Farid A Kadyrov et al. J Biol Chem. .

Abstract

MutL homologs are crucial for mismatch repair and genetic stability, but their function is not well understood. Human MutLalpha (MLH1-PMS2 heterodimer) harbors a latent endonuclease that is dependent on the integrity of a PMS2 DQHA(X)2E(X)4E motif (Kadyrov, F. A., Dzantiev, L., Constantin, N., and Modrich, P. (2006) Cell 126, 297-308).

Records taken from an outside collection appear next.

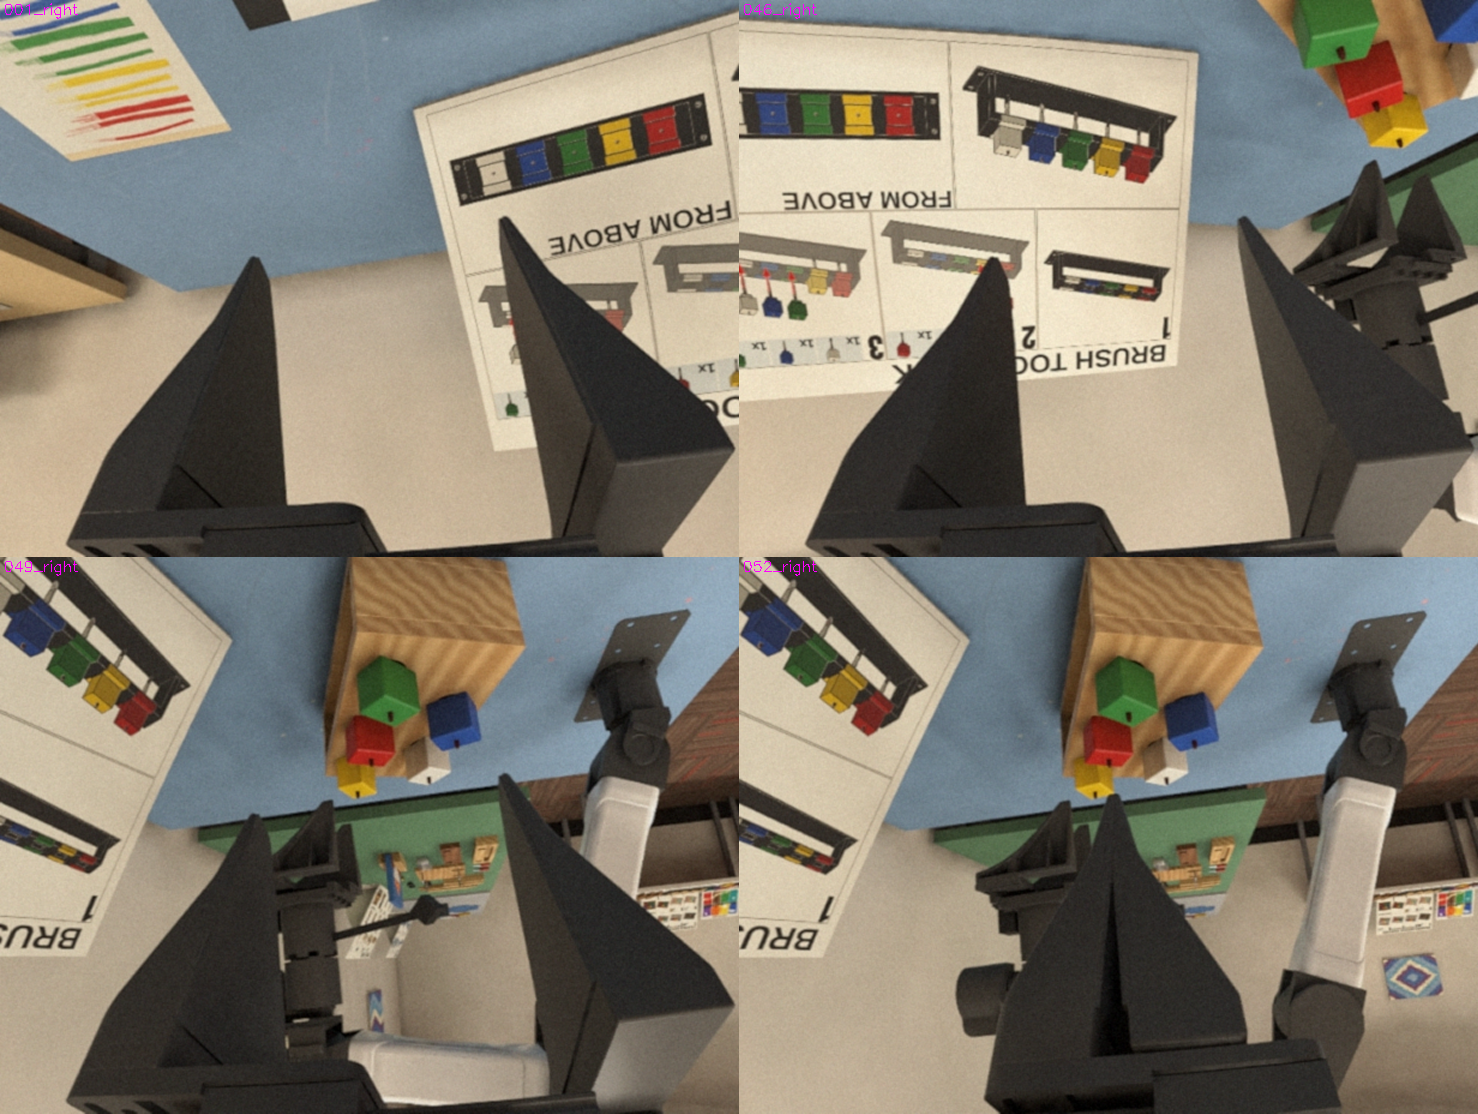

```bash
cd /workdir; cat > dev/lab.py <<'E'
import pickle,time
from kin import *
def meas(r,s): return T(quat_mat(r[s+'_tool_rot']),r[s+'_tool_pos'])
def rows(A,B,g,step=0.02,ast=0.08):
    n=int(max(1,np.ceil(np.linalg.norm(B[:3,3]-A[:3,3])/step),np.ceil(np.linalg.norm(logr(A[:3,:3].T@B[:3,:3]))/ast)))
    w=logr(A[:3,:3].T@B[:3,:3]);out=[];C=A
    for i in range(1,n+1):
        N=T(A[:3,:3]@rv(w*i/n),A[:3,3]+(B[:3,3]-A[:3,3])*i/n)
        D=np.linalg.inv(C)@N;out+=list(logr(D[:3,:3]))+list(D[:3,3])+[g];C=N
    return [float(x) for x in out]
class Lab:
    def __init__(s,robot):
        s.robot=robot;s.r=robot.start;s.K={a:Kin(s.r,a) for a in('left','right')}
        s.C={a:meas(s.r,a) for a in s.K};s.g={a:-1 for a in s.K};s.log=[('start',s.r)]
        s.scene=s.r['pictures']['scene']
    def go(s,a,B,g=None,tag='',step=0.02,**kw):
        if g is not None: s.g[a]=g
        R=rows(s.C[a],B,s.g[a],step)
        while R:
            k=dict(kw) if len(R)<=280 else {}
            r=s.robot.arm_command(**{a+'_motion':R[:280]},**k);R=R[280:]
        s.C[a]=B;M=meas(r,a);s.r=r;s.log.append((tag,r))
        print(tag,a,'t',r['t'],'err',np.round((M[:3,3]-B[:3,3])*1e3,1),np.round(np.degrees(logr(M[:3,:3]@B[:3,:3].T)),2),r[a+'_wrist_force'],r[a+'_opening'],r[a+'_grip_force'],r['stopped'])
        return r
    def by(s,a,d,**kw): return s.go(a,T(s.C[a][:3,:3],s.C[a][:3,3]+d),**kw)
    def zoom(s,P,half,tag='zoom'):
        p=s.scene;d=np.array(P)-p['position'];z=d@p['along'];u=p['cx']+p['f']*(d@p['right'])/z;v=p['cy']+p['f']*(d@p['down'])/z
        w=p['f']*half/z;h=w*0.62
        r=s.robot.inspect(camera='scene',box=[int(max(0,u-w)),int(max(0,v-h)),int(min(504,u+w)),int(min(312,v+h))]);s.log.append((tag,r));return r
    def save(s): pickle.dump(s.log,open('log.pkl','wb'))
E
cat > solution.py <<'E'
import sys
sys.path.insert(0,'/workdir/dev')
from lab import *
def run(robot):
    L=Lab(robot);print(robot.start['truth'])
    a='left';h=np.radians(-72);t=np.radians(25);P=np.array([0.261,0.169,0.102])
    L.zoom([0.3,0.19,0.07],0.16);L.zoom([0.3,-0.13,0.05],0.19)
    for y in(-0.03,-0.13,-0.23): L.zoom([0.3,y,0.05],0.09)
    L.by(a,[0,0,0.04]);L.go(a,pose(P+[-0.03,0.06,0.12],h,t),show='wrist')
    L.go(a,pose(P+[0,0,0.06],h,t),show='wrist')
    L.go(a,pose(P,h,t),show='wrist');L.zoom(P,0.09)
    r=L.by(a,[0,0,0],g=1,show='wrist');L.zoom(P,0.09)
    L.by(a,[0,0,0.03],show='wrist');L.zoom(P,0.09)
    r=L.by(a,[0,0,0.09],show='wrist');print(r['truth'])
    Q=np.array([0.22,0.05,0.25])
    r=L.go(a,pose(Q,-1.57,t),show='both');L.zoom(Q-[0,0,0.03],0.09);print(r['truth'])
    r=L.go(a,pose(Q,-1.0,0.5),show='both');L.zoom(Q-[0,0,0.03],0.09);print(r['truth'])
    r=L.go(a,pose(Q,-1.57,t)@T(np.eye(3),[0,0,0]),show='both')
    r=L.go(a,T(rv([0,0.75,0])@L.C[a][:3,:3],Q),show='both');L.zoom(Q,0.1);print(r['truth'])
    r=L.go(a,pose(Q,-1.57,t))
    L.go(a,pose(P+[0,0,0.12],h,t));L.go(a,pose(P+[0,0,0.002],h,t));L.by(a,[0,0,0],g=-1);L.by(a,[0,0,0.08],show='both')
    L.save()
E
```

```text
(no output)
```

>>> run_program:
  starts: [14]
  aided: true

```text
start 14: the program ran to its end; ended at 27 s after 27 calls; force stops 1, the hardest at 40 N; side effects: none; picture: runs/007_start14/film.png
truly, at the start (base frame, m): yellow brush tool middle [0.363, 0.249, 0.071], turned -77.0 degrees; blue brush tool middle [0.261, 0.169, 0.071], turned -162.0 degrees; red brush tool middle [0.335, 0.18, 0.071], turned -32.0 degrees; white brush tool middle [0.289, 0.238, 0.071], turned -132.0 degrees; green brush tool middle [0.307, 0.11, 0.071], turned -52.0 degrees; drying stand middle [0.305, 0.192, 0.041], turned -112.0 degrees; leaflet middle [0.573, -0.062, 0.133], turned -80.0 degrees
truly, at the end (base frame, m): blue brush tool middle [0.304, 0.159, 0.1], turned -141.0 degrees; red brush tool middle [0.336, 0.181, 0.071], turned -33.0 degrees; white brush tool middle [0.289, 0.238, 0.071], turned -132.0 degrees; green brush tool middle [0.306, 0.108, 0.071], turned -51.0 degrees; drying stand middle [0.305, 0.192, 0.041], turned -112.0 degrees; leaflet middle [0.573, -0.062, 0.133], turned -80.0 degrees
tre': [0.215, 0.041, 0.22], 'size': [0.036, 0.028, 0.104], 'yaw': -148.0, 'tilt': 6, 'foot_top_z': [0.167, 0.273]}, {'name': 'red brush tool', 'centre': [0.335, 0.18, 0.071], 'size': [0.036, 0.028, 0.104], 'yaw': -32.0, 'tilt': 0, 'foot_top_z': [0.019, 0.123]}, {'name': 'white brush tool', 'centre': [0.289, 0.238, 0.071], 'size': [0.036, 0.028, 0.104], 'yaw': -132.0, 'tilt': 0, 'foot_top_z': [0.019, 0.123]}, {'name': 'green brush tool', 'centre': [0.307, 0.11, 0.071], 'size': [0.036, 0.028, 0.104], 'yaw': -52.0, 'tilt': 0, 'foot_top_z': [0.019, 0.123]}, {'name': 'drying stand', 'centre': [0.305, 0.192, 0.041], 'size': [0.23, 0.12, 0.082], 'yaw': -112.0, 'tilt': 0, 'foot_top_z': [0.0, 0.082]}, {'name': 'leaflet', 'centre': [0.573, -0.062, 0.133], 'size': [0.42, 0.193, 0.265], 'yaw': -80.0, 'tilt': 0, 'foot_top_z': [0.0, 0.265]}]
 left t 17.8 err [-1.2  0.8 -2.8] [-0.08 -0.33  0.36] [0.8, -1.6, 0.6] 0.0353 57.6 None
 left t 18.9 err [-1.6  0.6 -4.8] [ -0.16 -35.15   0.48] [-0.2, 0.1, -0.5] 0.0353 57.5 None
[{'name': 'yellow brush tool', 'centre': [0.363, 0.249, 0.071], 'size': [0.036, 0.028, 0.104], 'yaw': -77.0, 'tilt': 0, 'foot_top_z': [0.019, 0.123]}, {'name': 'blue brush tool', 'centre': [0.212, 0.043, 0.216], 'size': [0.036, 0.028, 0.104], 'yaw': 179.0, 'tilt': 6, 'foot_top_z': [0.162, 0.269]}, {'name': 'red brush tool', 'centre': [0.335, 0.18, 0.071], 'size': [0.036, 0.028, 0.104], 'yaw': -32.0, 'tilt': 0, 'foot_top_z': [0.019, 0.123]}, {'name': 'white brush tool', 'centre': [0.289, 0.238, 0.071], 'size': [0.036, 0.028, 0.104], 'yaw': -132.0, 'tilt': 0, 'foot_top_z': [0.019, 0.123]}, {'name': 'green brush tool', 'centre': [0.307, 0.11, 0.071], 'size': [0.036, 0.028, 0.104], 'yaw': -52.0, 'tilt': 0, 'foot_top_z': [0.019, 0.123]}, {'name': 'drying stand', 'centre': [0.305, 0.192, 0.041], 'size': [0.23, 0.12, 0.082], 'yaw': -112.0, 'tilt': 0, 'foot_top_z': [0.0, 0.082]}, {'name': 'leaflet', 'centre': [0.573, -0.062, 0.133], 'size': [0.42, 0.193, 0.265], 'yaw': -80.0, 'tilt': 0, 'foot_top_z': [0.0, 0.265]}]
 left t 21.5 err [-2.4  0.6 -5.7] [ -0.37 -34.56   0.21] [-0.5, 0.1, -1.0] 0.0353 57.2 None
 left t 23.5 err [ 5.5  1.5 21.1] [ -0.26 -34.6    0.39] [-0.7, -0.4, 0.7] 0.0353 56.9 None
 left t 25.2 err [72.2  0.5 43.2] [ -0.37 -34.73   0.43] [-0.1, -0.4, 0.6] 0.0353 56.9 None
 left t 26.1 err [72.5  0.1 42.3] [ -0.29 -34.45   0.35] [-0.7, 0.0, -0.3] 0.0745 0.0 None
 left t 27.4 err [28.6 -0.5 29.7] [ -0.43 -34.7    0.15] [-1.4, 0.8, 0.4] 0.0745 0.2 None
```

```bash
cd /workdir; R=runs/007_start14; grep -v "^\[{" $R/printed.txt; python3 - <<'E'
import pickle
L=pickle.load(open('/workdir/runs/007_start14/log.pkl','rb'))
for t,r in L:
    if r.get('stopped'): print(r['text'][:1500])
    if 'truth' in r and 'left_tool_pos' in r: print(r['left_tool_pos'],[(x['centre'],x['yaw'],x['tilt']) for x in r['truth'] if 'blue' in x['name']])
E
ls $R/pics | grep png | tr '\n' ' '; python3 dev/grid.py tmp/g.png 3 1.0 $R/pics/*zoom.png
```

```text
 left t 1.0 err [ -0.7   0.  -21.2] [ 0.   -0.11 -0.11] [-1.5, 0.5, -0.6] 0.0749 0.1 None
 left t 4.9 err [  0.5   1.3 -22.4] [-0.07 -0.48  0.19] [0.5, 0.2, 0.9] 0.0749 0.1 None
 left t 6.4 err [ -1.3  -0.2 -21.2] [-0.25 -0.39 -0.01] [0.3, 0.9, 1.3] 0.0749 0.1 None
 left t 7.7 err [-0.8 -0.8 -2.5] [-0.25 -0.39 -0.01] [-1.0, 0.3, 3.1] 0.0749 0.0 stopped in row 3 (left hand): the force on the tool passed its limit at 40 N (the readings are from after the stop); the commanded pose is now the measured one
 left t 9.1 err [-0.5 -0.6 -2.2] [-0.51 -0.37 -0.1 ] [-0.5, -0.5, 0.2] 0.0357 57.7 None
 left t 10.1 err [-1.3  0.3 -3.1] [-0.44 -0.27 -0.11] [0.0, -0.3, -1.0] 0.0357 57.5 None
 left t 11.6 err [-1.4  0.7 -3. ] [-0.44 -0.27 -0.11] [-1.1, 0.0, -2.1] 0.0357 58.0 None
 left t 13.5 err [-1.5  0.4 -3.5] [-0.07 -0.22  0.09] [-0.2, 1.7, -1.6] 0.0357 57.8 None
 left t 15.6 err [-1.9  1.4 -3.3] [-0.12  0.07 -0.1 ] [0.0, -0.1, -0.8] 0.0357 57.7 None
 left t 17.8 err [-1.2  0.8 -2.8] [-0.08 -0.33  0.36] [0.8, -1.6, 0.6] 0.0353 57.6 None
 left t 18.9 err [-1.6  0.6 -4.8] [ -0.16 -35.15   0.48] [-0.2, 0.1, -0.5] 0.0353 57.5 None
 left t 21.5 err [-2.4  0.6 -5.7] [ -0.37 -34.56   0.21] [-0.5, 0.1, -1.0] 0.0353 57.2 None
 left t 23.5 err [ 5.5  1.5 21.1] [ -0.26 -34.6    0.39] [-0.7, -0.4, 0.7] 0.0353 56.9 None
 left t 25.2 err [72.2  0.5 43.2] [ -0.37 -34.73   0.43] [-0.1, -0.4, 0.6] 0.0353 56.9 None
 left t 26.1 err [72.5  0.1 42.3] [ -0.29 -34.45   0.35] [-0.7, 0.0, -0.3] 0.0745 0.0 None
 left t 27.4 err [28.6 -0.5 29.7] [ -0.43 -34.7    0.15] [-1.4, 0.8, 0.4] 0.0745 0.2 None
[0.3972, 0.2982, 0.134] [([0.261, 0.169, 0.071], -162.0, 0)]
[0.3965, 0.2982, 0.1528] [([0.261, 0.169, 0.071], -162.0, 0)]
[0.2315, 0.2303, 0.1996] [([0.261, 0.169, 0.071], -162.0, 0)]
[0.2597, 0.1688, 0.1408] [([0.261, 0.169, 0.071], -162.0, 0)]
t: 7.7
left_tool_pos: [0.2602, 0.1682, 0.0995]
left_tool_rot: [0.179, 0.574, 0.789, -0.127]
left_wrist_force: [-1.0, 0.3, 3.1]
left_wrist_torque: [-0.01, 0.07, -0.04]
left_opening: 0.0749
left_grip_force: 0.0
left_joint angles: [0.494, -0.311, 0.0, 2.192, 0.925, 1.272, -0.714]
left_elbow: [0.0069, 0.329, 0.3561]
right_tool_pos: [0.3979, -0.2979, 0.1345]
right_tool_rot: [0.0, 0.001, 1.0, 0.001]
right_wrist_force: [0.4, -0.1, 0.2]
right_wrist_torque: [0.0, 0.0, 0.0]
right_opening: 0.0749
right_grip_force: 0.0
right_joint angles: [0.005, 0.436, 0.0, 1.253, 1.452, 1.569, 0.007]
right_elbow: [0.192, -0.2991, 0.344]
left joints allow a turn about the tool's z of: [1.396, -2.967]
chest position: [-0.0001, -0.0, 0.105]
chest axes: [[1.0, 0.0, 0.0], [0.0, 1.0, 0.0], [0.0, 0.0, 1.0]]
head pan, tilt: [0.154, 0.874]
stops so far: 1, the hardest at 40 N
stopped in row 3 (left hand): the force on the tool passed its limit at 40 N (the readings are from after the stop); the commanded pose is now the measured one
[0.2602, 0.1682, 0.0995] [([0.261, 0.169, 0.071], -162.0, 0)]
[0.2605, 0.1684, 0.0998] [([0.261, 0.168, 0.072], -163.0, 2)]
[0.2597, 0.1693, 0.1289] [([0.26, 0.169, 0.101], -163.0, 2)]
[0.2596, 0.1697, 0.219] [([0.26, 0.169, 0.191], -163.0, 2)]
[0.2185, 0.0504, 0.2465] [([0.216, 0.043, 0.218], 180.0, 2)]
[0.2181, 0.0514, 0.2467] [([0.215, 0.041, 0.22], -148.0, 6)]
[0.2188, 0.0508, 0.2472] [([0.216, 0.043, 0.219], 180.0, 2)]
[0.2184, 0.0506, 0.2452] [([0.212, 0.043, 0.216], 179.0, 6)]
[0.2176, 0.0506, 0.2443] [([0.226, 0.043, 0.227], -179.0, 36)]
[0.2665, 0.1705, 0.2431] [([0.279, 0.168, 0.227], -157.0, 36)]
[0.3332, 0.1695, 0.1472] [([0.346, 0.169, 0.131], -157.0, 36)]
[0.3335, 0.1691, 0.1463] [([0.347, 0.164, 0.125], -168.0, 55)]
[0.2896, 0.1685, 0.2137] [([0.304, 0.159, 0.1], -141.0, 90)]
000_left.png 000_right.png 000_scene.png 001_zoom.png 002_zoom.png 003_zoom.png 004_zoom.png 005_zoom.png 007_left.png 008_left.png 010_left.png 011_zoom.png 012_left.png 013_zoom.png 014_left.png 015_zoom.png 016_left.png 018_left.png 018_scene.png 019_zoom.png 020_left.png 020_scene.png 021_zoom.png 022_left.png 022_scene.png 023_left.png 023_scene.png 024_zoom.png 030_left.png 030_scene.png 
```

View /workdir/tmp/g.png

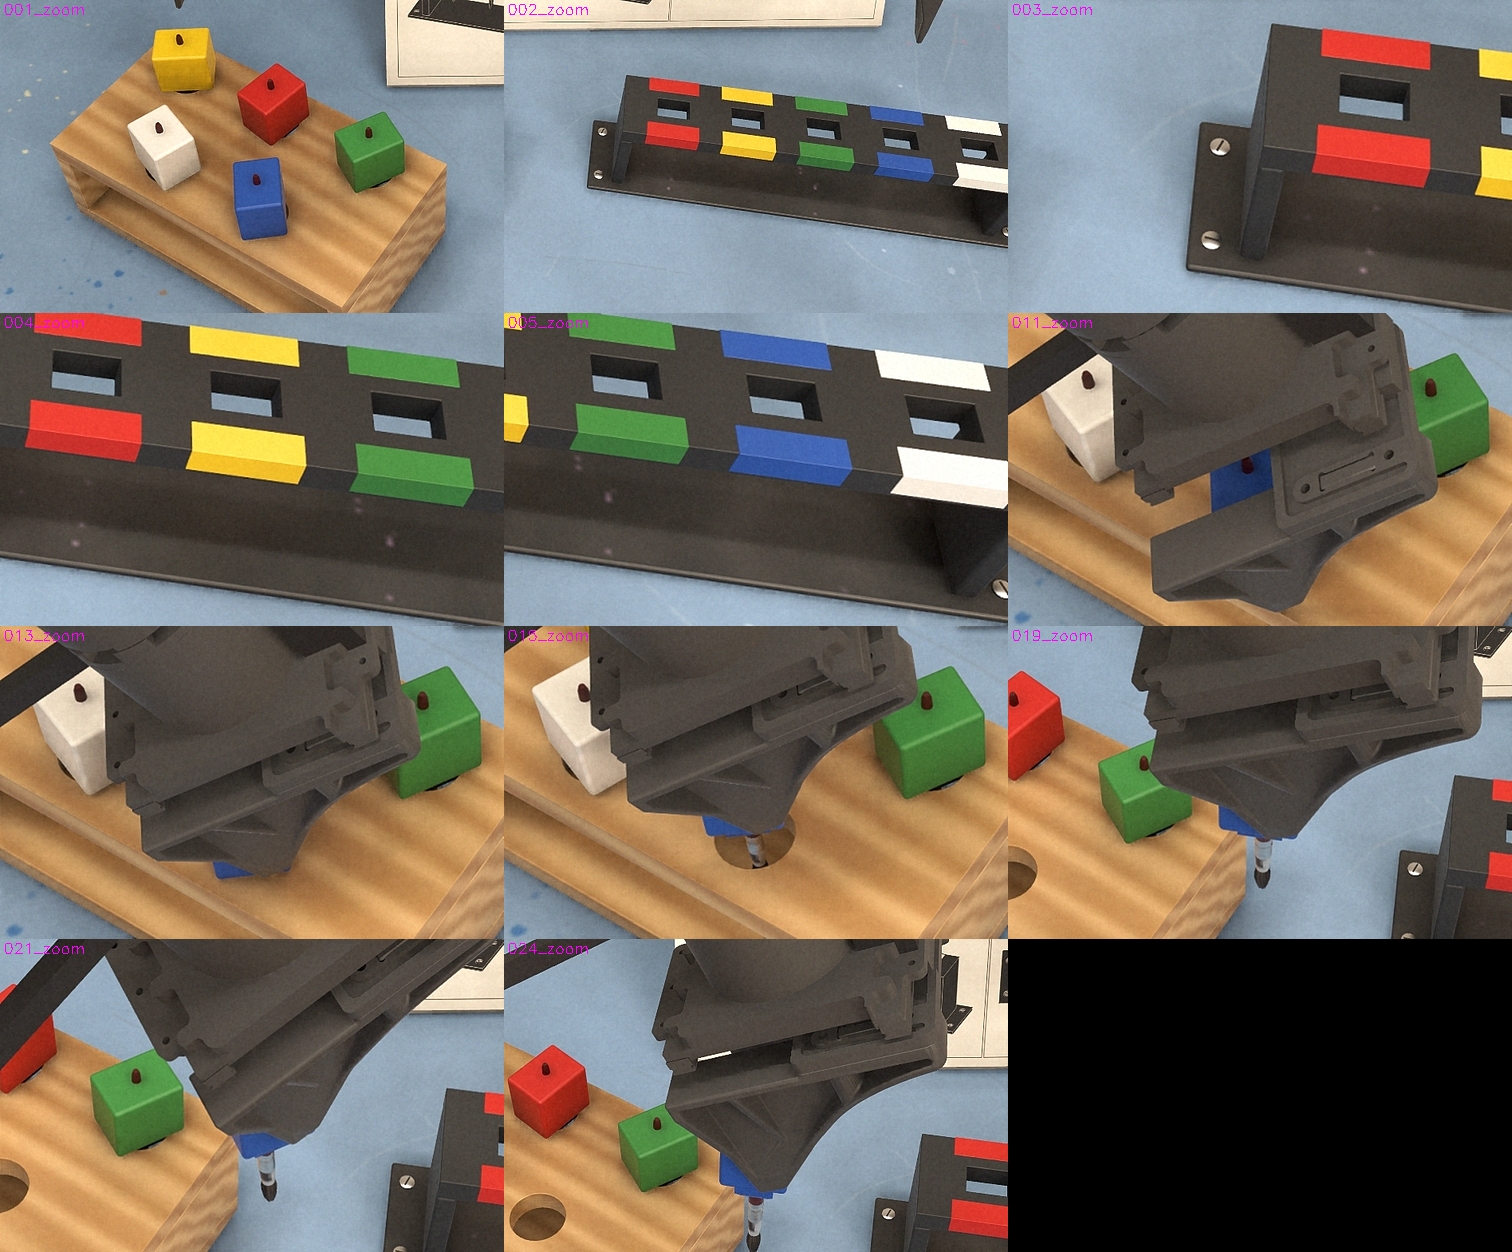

This sequence element is conserved in many MutL homologs, including the PMS1 subunit of Saccharomyces cerevisiae MutLalpha, but is absent in MutL proteins from bacteria like Escherichia coli that rely on d(GATC) methylation for strand directionality. We show that yeast MutLalpha is a strand-directed endonuclease that incises DNA in a reaction that depends on a mismatch, yMutSalpha, yRFC, yPCNA, ATP, and a pre-existing strand break, whereas E. coli MutL is not. Amino acid substitution within the PMS1 DQHA(X)2E(X)4E motif abolishes yMutLalpha endonuclease activity in vitro and confers strong genetic instability in vivo, but does not affect yMutLalpha ATPase activity or the ability of the protein to support assembly of the yMutLalpha.yMutSalpha.heteroduplex ternary complex. The loaded form of yPCNA may play an important effector role in directing yMutLalpha incision to the discontinuous strand of a nicked heteroduplex.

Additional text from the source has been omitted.